All transfers committed.

=== Batch with One Bad Transfer ===
  Transferred $300.00: User 1 -> User 2
  Transferred $200.00: User 2 -> User 3
  Batch failed: User 3: insufficient funds ($700.00 < $9999.00)
  All transfers in this batch rolled back.

=== Final Balances ===
  User 1: $900.00
  User 2: $700.00
  User 3: $400.00

=== Transaction History ===
  User 1 -> User 2: $200.00 [SUCCESS]
  User 2 -> User 3: $150.00 [SUCCESS]
  User 3 -> User 1: $100.00 [SUCCESS]

What happened here: The first batch of three transfers all succeeded and committed together. In the second batch, two transfers executed successfully before the third failed. Because all three were inside withTransaction, the entire batch rolled back — including the two successful transfers. The balances reflect only the first batch.

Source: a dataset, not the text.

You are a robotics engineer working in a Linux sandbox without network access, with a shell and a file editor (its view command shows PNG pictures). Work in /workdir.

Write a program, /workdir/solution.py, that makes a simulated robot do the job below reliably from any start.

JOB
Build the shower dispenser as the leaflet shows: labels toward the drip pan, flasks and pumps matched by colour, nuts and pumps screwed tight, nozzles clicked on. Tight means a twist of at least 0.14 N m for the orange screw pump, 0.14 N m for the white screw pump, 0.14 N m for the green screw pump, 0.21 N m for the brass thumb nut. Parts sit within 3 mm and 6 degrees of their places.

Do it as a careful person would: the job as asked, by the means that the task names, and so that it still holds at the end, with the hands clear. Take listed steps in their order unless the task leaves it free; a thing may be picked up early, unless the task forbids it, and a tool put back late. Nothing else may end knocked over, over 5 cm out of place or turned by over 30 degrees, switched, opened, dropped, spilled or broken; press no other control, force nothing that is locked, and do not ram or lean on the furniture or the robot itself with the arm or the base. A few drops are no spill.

This is exactly the atomicity guarantee transactions provide.

Example 8: Transaction Isolation Levels

What we’re doing: Understanding and setting transaction isolation levels to control how concurrent transactions interact.

Example 8: Isolation Levels

@Grab('com.h2database:h2:2.2.224')
import groovy.sql.Sql
import java.sql.Connection

def sql = Sql.newInstance('jdbc:h2:mem:testdb', 'sa', '', 'org.h2.Driver')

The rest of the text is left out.